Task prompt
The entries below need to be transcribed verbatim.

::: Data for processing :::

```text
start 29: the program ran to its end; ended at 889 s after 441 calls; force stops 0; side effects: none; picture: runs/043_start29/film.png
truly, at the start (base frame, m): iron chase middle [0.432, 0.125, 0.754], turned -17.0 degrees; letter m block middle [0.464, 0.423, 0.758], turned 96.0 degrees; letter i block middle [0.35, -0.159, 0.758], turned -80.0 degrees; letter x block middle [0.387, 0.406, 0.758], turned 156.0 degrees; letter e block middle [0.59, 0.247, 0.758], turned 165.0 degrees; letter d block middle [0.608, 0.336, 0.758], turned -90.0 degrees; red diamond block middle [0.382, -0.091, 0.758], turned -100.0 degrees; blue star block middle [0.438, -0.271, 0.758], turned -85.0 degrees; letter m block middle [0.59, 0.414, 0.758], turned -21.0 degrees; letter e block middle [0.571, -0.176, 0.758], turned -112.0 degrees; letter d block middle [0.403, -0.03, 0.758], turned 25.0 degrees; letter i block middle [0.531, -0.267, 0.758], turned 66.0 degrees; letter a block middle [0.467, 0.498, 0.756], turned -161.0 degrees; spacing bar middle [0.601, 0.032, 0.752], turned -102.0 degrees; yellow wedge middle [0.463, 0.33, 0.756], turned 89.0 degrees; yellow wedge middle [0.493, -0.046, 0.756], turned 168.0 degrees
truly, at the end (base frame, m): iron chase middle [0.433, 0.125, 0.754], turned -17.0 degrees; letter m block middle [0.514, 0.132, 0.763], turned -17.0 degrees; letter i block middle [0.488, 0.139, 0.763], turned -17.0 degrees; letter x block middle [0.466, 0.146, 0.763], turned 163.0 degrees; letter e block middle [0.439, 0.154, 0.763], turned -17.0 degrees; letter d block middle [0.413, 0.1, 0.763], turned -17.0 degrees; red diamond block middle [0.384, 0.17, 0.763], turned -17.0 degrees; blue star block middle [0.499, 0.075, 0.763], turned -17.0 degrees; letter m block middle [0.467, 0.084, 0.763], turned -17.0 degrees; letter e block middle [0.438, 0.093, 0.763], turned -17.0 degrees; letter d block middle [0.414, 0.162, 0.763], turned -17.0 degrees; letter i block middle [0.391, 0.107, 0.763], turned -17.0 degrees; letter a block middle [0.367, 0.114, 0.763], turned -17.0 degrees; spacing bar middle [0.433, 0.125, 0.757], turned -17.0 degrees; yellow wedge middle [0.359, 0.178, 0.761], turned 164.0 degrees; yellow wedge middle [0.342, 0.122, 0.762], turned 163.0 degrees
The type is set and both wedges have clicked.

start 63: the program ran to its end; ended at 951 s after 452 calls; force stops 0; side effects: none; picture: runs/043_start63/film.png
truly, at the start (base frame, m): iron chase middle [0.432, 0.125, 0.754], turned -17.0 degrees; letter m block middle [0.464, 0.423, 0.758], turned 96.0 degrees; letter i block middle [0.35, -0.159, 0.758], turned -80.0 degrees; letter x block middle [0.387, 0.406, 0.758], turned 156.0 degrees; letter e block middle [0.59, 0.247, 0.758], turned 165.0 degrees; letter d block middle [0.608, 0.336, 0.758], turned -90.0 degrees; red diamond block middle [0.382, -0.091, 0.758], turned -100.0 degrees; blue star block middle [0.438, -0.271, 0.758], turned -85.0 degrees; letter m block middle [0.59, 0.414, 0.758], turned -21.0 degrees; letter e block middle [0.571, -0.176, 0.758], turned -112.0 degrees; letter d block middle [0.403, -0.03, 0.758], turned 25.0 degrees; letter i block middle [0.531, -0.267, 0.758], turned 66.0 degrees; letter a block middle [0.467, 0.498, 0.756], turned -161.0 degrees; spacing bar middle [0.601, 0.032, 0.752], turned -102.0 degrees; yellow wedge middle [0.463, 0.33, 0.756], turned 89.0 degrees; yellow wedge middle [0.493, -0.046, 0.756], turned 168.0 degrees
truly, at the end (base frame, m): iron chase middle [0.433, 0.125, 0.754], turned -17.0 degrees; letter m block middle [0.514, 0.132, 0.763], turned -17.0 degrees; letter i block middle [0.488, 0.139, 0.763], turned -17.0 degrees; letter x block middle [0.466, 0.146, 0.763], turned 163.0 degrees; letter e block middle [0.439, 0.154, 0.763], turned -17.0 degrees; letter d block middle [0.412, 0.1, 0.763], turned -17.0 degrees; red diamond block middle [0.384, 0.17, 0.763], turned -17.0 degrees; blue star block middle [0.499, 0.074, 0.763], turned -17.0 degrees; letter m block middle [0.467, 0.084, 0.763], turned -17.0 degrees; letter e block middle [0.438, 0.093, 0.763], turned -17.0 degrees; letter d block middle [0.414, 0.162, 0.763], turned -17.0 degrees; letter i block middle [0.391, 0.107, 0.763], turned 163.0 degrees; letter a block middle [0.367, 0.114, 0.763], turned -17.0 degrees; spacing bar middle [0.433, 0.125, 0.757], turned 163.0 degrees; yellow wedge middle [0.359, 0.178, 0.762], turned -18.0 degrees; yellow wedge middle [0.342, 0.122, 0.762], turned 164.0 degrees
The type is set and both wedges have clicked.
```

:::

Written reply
```text
start 29: the program ran to its end; ended at 889 s after 441 calls; force stops 0; side effects: none; picture: runs/043_start29/film.png
truly, at the start (base frame, m): iron chase middle [0.432, 0.125, 0.754], turned -17.0 degrees; letter m block middle [0.464, 0.423, 0.758], turned 96.0 degrees; letter i block middle [0.35, -0.159, 0.758], turned -80.0 degrees; letter x block middle [0.387, 0.406, 0.758], turned 156.0 degrees; letter e block middle [0.59, 0.247, 0.758], turned 165.0 degrees; letter d block middle [0.608, 0.336, 0.758], turned -90.0 degrees; red diamond block middle [0.382, -0.091, 0.758], turned -100.0 degrees; blue star block middle [0.438, -0.271, 0.758], turned -85.0 degrees; letter m block middle [0.59, 0.414, 0.758], turned -21.0 degrees; letter e block middle [0.571, -0.176, 0.758], turned -112.0 degrees; letter d block middle [0.403, -0.03, 0.758], turned 25.0 degrees; letter i block middle [0.531, -0.267, 0.758], turned 66.0 degrees; letter a block middle [0.467, 0.498, 0.756], turned -161.0 degrees; spacing bar middle [0.601, 0.032, 0.752], turned -102.0 degrees; yellow wedge middle [0.463, 0.33, 0.756], turned 89.0 degrees; yellow wedge middle [0.493, -0.046, 0.756], turned 168.0 degrees
truly, at the end (base frame, m): iron chase middle [0.433, 0.125, 0.754], turned -17.0 degrees; letter m block middle [0.514, 0.132, 0.763], turned -17.0 degrees; letter i block middle [0.488, 0.139, 0.763], turned -17.0 degrees; letter x block middle [0.466, 0.146, 0.763], turned 163.0 degrees; letter e block middle [0.439, 0.154, 0.763], turned -17.0 degrees; letter d block middle [0.413, 0.1, 0.763], turned -17.0 degrees; red diamond block middle [0.384, 0.17, 0.763], turned -17.0 degrees; blue star block middle [0.499, 0.075, 0.763], turned -17.0 degrees; letter m block middle [0.467, 0.084, 0.763], turned -17.0 degrees; letter e block middle [0.438, 0.093, 0.763], turned -17.0 degrees; letter d block middle [0.414, 0.162, 0.763], turned -17.0 degrees; letter i block middle [0.391, 0.107, 0.763], turned -17.0 degrees; letter a block middle [0.367, 0.114, 0.763], turned -17.0 degrees; spacing bar middle [0.433, 0.125, 0.757], turned -17.0 degrees; yellow wedge middle [0.359, 0.178, 0.761], turned 164.0 degrees; yellow wedge middle [0.342, 0.122, 0.762], turned 163.0 degrees
The type is set and both wedges have clicked.

start 63: the program ran to its end; ended at 951 s after 452 calls; force stops 0; side effects: none; picture: runs/043_start63/film.png
truly, at the start (base frame, m): iron chase middle [0.432, 0.125, 0.754], turned -17.0 degrees; letter m block middle [0.464, 0.423, 0.758], turned 96.0 degrees; letter i block middle [0.35, -0.159, 0.758], turned -80.0 degrees; letter x block middle [0.387, 0.406, 0.758], turned 156.0 degrees; letter e block middle [0.59, 0.247, 0.758], turned 165.0 degrees; letter d block middle [0.608, 0.336, 0.758], turned -90.0 degrees; red diamond block middle [0.382, -0.091, 0.758], turned -100.0 degrees; blue star block middle [0.438, -0.271, 0.758], turned -85.0 degrees; letter m block middle [0.59, 0.414, 0.758], turned -21.0 degrees; letter e block middle [0.571, -0.176, 0.758], turned -112.0 degrees; letter d block middle [0.403, -0.03, 0.758], turned 25.0 degrees; letter i block middle [0.531, -0.267, 0.758], turned 66.0 degrees; letter a block middle [0.467, 0.498, 0.756], turned -161.0 degrees; spacing bar middle [0.601, 0.032, 0.752], turned -102.0 degrees; yellow wedge middle [0.463, 0.33, 0.756], turned 89.0 degrees; yellow wedge middle [0.493, -0.046, 0.756], turned 168.0 degrees
truly, at the end (base frame, m): iron chase middle [0.433, 0.125, 0.754], turned -17.0 degrees; letter m block middle [0.514, 0.132, 0.763], turned -17.0 degrees; letter i block middle [0.488, 0.139, 0.763], turned -17.0 degrees; letter x block middle [0.466, 0.146, 0.763], turned 163.0 degrees; letter e block middle [0.439, 0.154, 0.763], turned -17.0 degrees; letter d block middle [0.412, 0.1, 0.763], turned -17.0 degrees; red diamond block middle [0.384, 0.17, 0.763], turned -17.0 degrees; blue star block middle [0.499, 0.074, 0.763], turned -17.0 degrees; letter m block middle [0.467, 0.084, 0.763], turned -17.0 degrees; letter e block middle [0.438, 0.093, 0.763], turned -17.0 degrees; letter d block middle [0.414, 0.162, 0.763], turned -17.0 degrees; letter i block middle [0.391, 0.107, 0.763], turned 163.0 degrees; letter a block middle [0.367, 0.114, 0.763], turned -17.0 degrees; spacing bar middle [0.433, 0.125, 0.757], turned 163.0 degrees; yellow wedge middle [0.359, 0.178, 0.762], turned -18.0 degrees; yellow wedge middle [0.342, 0.122, 0.762], turned 164.0 degrees
The type is set and both wedges have clicked.
```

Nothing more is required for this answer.